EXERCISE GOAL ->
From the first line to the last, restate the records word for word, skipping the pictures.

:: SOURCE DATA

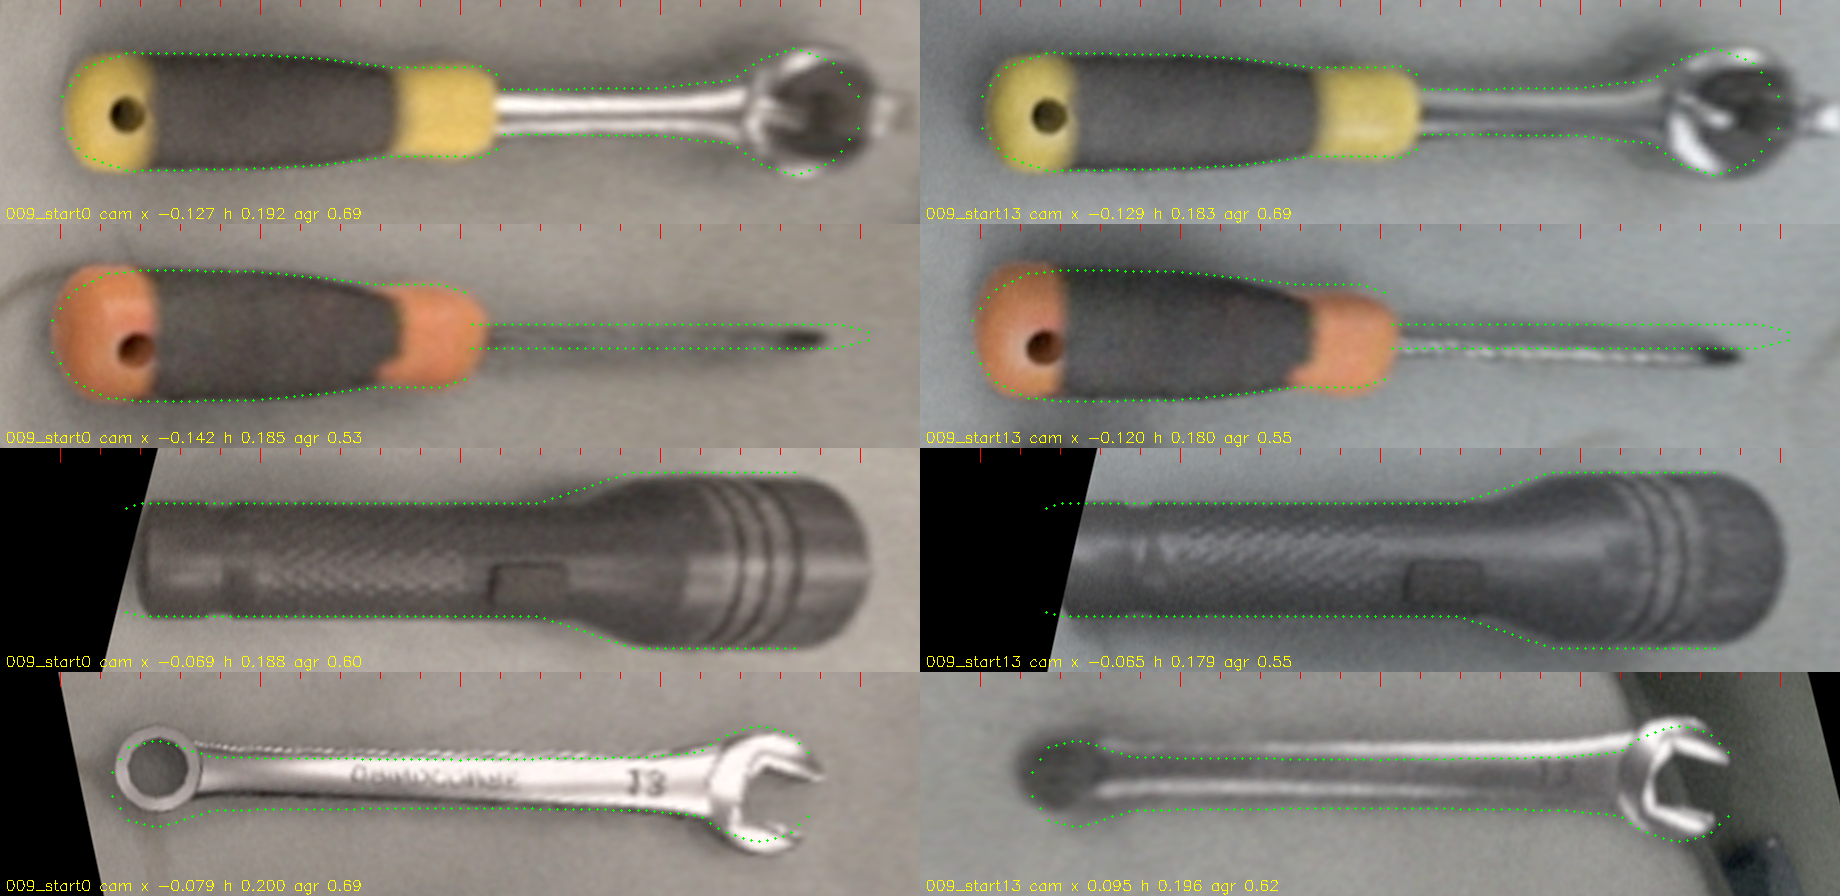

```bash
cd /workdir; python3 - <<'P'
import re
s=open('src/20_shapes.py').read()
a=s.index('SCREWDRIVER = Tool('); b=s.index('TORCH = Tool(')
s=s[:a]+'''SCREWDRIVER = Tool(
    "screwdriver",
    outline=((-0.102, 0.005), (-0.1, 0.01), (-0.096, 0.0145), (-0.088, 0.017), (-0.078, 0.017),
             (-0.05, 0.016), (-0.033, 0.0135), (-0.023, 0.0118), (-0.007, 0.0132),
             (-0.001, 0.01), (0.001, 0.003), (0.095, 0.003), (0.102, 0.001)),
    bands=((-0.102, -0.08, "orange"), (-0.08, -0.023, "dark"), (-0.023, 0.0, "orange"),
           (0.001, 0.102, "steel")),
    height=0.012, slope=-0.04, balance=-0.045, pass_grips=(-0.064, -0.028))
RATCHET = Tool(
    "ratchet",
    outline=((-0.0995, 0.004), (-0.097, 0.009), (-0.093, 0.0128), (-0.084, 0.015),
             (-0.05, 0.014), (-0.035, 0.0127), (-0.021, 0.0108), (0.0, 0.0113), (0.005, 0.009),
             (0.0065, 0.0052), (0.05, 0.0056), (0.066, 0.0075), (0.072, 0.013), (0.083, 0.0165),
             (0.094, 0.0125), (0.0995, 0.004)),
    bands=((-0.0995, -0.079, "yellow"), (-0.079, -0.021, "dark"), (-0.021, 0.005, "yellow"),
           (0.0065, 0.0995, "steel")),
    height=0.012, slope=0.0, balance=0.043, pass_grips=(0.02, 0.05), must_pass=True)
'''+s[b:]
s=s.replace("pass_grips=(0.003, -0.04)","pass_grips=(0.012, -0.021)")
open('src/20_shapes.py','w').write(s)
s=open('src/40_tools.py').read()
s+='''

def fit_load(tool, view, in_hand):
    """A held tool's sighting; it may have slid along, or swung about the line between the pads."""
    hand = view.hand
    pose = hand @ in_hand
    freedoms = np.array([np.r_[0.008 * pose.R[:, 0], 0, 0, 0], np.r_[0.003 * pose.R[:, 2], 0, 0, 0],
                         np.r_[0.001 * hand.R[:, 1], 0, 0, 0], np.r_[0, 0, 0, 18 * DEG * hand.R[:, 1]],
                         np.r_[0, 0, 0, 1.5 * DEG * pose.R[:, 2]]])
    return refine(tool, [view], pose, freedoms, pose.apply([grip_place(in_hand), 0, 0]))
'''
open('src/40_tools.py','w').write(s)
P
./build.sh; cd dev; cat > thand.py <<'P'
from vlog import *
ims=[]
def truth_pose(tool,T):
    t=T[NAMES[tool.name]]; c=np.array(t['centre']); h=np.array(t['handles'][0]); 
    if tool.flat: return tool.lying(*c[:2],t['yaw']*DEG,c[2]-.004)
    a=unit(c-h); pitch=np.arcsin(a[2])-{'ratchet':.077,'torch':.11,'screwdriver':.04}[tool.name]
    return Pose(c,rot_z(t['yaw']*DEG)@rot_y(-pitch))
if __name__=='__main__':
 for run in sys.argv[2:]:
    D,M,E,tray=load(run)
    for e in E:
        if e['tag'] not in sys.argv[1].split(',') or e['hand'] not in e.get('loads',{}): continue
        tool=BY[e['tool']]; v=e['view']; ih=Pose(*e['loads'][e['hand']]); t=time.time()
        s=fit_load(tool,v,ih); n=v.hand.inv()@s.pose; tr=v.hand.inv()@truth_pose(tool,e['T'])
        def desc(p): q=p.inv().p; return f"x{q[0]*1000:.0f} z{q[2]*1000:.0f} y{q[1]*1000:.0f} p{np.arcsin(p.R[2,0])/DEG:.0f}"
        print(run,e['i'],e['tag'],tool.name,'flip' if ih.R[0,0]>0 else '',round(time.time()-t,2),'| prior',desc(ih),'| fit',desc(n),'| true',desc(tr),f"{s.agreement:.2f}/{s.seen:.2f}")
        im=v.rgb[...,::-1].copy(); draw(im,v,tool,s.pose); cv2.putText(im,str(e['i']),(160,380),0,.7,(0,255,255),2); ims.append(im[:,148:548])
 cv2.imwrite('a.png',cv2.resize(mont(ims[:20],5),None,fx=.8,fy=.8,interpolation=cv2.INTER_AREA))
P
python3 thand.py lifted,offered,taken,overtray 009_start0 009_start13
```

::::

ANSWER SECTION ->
```bash
cd /workdir; python3 - <<'P'
import re
s=open('src/20_shapes.py').read()
a=s.index('SCREWDRIVER = Tool('); b=s.index('TORCH = Tool(')
s=s[:a]+'''SCREWDRIVER = Tool(
    "screwdriver",
    outline=((-0.102, 0.005), (-0.1, 0.01), (-0.096, 0.0145), (-0.088, 0.017), (-0.078, 0.017),
             (-0.05, 0.016), (-0.033, 0.0135), (-0.023, 0.0118), (-0.007, 0.0132),
             (-0.001, 0.01), (0.001, 0.003), (0.095, 0.003), (0.102, 0.001)),
    bands=((-0.102, -0.08, "orange"), (-0.08, -0.023, "dark"), (-0.023, 0.0, "orange"),
           (0.001, 0.102, "steel")),
    height=0.012, slope=-0.04, balance=-0.045, pass_grips=(-0.064, -0.028))
RATCHET = Tool(
    "ratchet",
    outline=((-0.0995, 0.004), (-0.097, 0.009), (-0.093, 0.0128), (-0.084, 0.015),
             (-0.05, 0.014), (-0.035, 0.0127), (-0.021, 0.0108), (0.0, 0.0113), (0.005, 0.009),
             (0.0065, 0.0052), (0.05, 0.0056), (0.066, 0.0075), (0.072, 0.013), (0.083, 0.0165),
             (0.094, 0.0125), (0.0995, 0.004)),
    bands=((-0.0995, -0.079, "yellow"), (-0.079, -0.021, "dark"), (-0.021, 0.005, "yellow"),
           (0.0065, 0.0995, "steel")),
    height=0.012, slope=0.0, balance=0.043, pass_grips=(0.02, 0.05), must_pass=True)
'''+s[b:]
s=s.replace("pass_grips=(0.003, -0.04)","pass_grips=(0.012, -0.021)")
open('src/20_shapes.py','w').write(s)
s=open('src/40_tools.py').read()
s+='''

def fit_load(tool, view, in_hand):
    """A held tool's sighting; it may have slid along, or swung about the line between the pads."""
    hand = view.hand
    pose = hand @ in_hand
    freedoms = np.array([np.r_[0.008 * pose.R[:, 0], 0, 0, 0], np.r_[0.003 * pose.R[:, 2], 0, 0, 0],
                         np.r_[0.001 * hand.R[:, 1], 0, 0, 0], np.r_[0, 0, 0, 18 * DEG * hand.R[:, 1]],
                         np.r_[0, 0, 0, 1.5 * DEG * pose.R[:, 2]]])
    return refine(tool, [view], pose, freedoms, pose.apply([grip_place(in_hand), 0, 0]))
'''
open('src/40_tools.py','w').write(s)
P
./build.sh; cd dev; cat > thand.py <<'P'
from vlog import *
ims=[]
def truth_pose(tool,T):
    t=T[NAMES[tool.name]]; c=np.array(t['centre']); h=np.array(t['handles'][0]); 
    if tool.flat: return tool.lying(*c[:2],t['yaw']*DEG,c[2]-.004)
    a=unit(c-h); pitch=np.arcsin(a[2])-{'ratchet':.077,'torch':.11,'screwdriver':.04}[tool.name]
    return Pose(c,rot_z(t['yaw']*DEG)@rot_y(-pitch))
if __name__=='__main__':
 for run in sys.argv[2:]:
    D,M,E,tray=load(run)
    for e in E:
        if e['tag'] not in sys.argv[1].split(',') or e['hand'] not in e.get('loads',{}): continue
        tool=BY[e['tool']]; v=e['view']; ih=Pose(*e['loads'][e['hand']]); t=time.time()
        s=fit_load(tool,v,ih); n=v.hand.inv()@s.pose; tr=v.hand.inv()@truth_pose(tool,e['T'])
        def desc(p): q=p.inv().p; return f"x{q[0]*1000:.0f} z{q[2]*1000:.0f} y{q[1]*1000:.0f} p{np.arcsin(p.R[2,0])/DEG:.0f}"
        print(run,e['i'],e['tag'],tool.name,'flip' if ih.R[0,0]>0 else '',round(time.time()-t,2),'| prior',desc(ih),'| fit',desc(n),'| true',desc(tr),f"{s.agreement:.2f}/{s.seen:.2f}")
        im=v.rgb[...,::-1].copy(); draw(im,v,tool,s.pose); cv2.putText(im,str(e['i']),(160,380),0,.7,(0,255,255),2); ims.append(im[:,148:548])
 cv2.imwrite('a.png',cv2.resize(mont(ims[:20],5),None,fx=.8,fy=.8,interpolation=cv2.INTER_AREA))
P
python3 thand.py lifted,offered,taken,overtray 009_start0 009_start13
```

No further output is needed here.